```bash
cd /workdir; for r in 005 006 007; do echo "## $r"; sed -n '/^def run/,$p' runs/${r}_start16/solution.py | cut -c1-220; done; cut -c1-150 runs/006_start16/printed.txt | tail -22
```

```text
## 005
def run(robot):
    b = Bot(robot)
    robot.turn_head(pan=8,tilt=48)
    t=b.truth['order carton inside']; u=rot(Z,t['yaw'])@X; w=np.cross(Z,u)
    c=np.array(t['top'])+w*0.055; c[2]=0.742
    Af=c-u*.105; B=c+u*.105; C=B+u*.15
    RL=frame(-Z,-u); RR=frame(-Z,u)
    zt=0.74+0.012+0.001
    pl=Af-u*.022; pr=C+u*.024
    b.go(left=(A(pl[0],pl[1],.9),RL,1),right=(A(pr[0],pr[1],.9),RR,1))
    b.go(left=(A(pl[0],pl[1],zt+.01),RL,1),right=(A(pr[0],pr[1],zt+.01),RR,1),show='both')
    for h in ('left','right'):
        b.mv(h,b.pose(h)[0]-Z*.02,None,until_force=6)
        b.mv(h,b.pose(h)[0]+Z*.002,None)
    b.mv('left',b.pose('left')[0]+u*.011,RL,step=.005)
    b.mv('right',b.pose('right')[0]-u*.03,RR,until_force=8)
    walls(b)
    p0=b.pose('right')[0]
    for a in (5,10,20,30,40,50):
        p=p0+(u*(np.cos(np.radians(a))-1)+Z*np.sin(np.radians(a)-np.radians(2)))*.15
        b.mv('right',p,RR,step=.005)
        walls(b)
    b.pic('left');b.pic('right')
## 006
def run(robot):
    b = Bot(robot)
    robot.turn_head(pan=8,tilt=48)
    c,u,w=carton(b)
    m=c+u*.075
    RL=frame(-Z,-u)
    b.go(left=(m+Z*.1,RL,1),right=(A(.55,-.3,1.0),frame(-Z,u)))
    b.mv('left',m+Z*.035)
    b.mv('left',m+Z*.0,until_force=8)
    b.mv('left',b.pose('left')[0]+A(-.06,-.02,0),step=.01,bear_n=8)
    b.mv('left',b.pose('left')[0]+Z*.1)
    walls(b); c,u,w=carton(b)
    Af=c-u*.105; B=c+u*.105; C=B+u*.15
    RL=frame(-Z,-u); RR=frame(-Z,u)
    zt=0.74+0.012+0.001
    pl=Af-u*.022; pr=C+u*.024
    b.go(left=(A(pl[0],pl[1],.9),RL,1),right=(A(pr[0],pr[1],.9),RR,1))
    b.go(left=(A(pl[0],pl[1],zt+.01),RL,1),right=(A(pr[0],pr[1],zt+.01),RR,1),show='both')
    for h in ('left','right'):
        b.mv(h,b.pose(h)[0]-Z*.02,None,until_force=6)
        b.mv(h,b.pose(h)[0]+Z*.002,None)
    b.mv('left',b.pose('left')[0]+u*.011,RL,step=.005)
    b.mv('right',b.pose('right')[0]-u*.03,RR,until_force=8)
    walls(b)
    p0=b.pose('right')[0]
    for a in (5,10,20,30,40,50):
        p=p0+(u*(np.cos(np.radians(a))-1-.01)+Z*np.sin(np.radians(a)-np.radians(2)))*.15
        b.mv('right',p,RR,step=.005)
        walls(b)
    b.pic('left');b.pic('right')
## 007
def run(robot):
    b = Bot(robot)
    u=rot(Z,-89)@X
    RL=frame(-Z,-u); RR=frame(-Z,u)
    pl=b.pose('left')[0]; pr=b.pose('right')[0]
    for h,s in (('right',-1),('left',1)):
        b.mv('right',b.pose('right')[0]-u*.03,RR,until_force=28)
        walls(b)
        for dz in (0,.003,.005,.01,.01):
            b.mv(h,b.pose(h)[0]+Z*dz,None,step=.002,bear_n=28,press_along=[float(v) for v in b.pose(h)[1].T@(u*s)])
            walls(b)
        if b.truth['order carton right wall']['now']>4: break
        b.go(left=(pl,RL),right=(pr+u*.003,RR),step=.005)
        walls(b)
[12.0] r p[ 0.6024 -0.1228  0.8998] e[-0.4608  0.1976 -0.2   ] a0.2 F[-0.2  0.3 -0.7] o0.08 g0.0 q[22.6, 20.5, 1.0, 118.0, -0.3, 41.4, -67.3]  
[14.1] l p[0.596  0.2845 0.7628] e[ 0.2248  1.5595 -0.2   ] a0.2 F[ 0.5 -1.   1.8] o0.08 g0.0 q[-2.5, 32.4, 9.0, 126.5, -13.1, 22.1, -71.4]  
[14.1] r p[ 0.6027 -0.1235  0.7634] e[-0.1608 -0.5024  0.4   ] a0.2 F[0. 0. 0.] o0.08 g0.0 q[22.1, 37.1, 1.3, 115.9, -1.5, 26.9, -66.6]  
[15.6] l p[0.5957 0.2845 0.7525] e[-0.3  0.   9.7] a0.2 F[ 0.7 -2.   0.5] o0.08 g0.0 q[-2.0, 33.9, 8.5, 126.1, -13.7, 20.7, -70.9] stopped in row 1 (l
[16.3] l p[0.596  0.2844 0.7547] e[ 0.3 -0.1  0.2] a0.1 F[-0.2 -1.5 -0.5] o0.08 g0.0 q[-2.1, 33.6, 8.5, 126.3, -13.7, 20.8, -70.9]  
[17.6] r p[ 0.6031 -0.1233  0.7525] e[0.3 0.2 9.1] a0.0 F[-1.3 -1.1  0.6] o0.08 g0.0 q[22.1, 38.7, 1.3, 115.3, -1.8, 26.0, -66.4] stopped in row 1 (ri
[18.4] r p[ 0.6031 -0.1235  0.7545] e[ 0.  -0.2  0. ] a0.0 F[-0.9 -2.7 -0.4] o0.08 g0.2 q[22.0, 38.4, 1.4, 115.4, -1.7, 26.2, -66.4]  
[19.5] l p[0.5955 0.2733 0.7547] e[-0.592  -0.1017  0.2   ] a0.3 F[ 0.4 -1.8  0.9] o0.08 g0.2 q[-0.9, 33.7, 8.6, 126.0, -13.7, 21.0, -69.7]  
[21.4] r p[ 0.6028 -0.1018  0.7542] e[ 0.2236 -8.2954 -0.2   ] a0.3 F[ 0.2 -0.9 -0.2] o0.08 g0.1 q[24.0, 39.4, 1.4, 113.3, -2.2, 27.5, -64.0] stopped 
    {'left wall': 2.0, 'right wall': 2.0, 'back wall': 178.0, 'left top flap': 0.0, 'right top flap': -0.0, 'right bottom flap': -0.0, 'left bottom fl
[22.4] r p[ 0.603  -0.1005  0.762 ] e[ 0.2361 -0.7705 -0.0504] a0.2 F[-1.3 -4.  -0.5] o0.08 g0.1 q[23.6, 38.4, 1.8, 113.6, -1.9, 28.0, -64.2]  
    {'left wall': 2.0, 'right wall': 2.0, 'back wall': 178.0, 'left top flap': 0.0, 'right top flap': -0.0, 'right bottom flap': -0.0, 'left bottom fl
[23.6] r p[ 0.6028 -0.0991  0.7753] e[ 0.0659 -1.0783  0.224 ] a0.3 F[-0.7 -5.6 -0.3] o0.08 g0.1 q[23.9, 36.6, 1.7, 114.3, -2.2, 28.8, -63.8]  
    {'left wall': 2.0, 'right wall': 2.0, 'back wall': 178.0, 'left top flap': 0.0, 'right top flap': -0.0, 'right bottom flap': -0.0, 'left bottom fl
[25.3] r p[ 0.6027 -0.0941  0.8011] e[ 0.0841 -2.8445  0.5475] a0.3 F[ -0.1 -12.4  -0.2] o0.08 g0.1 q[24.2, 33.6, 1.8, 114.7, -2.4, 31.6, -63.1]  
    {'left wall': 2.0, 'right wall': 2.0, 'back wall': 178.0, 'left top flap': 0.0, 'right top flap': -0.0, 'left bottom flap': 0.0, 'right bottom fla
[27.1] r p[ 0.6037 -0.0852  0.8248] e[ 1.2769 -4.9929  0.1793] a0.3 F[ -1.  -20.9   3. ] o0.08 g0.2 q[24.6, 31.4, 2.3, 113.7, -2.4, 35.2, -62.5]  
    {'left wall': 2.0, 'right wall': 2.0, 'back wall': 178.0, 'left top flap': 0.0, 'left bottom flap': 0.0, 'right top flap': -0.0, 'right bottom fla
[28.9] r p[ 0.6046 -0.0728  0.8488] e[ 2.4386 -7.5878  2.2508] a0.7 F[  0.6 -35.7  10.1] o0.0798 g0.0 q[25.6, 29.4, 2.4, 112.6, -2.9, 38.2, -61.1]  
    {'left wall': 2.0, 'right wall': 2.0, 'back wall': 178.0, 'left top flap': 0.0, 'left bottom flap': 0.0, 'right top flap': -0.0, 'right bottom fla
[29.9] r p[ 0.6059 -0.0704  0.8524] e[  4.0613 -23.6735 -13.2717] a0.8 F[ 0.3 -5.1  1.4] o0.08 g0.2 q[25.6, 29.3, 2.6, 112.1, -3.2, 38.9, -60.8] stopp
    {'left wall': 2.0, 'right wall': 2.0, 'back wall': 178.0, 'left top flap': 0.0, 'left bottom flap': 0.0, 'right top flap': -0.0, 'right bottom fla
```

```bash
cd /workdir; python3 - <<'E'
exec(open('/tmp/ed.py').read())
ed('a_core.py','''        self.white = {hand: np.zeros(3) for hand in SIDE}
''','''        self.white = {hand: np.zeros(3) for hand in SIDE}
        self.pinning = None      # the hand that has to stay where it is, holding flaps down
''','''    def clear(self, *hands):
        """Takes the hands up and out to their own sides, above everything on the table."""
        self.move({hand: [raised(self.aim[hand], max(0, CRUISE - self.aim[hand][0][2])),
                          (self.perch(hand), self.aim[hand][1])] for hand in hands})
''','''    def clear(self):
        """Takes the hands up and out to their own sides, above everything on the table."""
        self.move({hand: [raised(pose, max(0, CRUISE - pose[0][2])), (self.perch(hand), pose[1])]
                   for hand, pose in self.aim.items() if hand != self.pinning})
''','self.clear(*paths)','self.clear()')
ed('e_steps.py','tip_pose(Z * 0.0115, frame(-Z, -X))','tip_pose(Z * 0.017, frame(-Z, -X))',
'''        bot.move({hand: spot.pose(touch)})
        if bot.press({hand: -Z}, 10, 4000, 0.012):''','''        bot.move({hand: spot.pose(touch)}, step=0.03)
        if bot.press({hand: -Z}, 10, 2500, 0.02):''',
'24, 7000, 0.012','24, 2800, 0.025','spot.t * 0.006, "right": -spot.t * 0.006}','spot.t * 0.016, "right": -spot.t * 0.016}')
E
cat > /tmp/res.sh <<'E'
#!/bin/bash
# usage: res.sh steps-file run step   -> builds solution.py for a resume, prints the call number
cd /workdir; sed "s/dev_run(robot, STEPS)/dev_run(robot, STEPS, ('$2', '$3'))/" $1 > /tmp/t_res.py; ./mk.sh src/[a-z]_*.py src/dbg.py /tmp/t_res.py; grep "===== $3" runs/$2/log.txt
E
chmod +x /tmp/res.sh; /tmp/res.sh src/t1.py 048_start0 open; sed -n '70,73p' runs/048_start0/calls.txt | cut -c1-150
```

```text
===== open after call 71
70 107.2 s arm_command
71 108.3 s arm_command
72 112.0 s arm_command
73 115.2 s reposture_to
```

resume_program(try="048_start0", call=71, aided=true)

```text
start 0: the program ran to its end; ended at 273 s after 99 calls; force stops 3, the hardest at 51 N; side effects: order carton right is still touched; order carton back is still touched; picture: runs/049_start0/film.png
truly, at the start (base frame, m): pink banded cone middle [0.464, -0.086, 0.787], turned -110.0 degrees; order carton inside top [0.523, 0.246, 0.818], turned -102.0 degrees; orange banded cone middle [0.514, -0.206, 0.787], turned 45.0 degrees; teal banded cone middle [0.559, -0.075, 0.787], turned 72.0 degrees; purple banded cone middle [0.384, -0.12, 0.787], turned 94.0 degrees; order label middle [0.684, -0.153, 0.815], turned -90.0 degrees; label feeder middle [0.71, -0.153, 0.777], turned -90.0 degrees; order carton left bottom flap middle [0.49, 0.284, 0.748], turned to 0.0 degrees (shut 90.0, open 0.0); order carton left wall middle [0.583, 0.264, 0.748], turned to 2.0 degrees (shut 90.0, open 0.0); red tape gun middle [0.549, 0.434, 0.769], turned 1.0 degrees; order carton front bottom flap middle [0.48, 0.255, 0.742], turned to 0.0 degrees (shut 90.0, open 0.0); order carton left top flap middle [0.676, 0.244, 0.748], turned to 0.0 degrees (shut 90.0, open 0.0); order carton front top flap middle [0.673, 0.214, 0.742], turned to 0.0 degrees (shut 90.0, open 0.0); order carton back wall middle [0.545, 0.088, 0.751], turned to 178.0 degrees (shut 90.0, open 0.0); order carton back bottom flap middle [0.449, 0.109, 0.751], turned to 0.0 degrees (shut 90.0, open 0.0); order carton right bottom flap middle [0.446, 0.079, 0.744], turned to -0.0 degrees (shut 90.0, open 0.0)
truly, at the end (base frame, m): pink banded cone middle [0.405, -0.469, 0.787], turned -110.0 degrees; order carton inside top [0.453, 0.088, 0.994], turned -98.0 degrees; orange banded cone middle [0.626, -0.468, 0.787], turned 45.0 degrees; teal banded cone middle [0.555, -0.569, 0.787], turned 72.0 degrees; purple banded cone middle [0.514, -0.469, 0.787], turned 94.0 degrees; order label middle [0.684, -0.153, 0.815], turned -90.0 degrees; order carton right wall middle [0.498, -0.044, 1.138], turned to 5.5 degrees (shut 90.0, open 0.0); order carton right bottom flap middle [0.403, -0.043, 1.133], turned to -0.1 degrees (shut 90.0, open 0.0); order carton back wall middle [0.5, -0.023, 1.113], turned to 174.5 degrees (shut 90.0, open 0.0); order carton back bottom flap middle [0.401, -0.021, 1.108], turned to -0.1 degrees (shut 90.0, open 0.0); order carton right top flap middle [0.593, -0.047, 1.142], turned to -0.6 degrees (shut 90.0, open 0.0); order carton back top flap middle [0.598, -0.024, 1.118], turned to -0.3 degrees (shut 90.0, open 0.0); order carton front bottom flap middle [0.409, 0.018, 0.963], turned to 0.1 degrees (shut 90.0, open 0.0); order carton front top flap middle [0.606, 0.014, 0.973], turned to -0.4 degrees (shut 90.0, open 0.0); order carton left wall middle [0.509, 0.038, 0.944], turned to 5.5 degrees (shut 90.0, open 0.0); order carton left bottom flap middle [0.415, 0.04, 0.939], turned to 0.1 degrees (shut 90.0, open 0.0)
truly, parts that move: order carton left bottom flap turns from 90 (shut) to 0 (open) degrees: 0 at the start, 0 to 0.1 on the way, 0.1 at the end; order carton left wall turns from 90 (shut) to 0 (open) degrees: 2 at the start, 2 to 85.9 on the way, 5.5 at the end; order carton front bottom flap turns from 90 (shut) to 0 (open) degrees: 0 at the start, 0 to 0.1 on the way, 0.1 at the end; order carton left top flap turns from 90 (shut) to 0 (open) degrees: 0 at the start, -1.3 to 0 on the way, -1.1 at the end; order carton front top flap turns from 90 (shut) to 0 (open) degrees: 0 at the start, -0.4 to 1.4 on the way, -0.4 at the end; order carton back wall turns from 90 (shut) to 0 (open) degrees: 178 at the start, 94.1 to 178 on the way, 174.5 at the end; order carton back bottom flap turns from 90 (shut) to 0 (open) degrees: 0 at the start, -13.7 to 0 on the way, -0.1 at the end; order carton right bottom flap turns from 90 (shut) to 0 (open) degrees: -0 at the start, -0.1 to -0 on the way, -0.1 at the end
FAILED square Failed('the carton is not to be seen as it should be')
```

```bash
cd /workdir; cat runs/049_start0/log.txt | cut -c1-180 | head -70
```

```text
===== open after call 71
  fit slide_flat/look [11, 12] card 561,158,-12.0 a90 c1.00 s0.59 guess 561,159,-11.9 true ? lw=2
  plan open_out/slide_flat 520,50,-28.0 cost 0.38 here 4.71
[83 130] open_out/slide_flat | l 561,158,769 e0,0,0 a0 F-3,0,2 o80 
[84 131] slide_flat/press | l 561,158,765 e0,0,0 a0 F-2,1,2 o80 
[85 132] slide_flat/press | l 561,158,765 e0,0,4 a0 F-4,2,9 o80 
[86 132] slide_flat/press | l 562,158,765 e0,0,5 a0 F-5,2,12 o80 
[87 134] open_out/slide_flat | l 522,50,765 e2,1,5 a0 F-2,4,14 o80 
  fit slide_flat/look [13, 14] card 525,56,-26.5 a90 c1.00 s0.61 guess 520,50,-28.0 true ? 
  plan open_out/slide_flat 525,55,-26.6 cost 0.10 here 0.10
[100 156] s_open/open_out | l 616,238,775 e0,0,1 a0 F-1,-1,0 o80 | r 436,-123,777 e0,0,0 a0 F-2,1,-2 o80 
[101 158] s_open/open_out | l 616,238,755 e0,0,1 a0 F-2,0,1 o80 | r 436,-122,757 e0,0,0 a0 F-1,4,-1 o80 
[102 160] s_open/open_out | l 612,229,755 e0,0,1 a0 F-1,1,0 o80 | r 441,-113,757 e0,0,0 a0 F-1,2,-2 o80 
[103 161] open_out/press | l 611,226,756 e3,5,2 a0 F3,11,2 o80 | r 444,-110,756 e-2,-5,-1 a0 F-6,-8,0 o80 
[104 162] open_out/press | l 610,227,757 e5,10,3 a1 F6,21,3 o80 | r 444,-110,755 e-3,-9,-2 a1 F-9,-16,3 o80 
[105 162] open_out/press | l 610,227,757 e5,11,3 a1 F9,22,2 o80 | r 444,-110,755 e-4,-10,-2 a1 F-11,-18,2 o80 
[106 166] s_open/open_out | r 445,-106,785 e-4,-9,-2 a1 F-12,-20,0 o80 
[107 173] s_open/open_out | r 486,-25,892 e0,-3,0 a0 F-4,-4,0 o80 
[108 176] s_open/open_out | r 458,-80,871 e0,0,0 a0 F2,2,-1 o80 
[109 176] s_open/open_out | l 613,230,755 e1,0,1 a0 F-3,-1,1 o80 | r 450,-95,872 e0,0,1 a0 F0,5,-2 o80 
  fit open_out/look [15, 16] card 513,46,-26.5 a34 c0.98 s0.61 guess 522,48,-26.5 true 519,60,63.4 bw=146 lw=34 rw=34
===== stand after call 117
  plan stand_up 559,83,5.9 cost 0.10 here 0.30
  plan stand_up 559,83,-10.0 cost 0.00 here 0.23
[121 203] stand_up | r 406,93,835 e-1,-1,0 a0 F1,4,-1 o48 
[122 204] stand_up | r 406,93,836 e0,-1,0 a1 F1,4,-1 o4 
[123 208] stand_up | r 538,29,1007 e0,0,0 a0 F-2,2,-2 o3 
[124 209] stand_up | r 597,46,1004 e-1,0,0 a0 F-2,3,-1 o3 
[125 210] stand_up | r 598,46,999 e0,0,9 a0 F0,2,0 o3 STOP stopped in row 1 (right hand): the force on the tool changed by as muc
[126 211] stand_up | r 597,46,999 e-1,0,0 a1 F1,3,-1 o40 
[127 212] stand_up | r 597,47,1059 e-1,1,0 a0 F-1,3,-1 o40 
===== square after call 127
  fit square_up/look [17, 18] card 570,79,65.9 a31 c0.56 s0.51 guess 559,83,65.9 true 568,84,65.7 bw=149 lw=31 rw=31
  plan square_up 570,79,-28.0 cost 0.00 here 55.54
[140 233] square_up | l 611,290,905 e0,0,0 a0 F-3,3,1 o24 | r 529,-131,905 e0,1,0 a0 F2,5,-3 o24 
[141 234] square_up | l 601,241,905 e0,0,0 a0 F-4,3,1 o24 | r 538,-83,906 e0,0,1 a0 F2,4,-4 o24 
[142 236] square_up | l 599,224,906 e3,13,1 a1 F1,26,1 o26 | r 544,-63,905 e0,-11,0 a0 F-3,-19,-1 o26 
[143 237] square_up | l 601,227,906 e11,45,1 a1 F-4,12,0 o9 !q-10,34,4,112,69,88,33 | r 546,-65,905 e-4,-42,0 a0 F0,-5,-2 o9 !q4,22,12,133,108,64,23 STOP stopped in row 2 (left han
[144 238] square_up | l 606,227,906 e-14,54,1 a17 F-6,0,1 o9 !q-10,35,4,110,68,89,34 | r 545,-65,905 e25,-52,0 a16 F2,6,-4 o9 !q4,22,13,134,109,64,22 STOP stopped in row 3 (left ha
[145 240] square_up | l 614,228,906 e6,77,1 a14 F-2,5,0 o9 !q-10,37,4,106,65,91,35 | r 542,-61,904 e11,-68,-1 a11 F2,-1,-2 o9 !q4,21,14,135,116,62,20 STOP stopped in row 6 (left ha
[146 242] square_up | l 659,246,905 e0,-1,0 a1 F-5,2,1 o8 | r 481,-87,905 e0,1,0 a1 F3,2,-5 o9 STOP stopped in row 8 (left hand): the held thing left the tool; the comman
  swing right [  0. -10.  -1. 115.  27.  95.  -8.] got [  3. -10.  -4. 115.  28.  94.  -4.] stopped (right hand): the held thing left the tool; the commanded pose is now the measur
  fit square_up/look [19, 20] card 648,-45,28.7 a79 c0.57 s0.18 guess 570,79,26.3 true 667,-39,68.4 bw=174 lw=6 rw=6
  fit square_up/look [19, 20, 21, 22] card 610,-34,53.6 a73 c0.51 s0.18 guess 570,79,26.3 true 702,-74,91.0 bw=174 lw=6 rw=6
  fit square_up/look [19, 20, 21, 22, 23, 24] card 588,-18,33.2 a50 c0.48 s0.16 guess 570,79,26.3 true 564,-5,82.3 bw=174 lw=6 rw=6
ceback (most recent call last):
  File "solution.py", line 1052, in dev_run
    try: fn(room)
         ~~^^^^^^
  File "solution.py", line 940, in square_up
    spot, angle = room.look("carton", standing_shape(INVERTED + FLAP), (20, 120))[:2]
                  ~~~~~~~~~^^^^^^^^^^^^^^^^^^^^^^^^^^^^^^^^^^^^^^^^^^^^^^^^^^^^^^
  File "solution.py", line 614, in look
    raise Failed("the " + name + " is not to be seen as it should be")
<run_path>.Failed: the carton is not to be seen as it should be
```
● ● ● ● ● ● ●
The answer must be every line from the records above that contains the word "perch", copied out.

                          (self.perch(hand), self.aim[hand][1])] for hand in hands})
        self.move({hand: [raised(pose, max(0, CRUISE - pose[0][2])), (self.perch(hand), pose[1])]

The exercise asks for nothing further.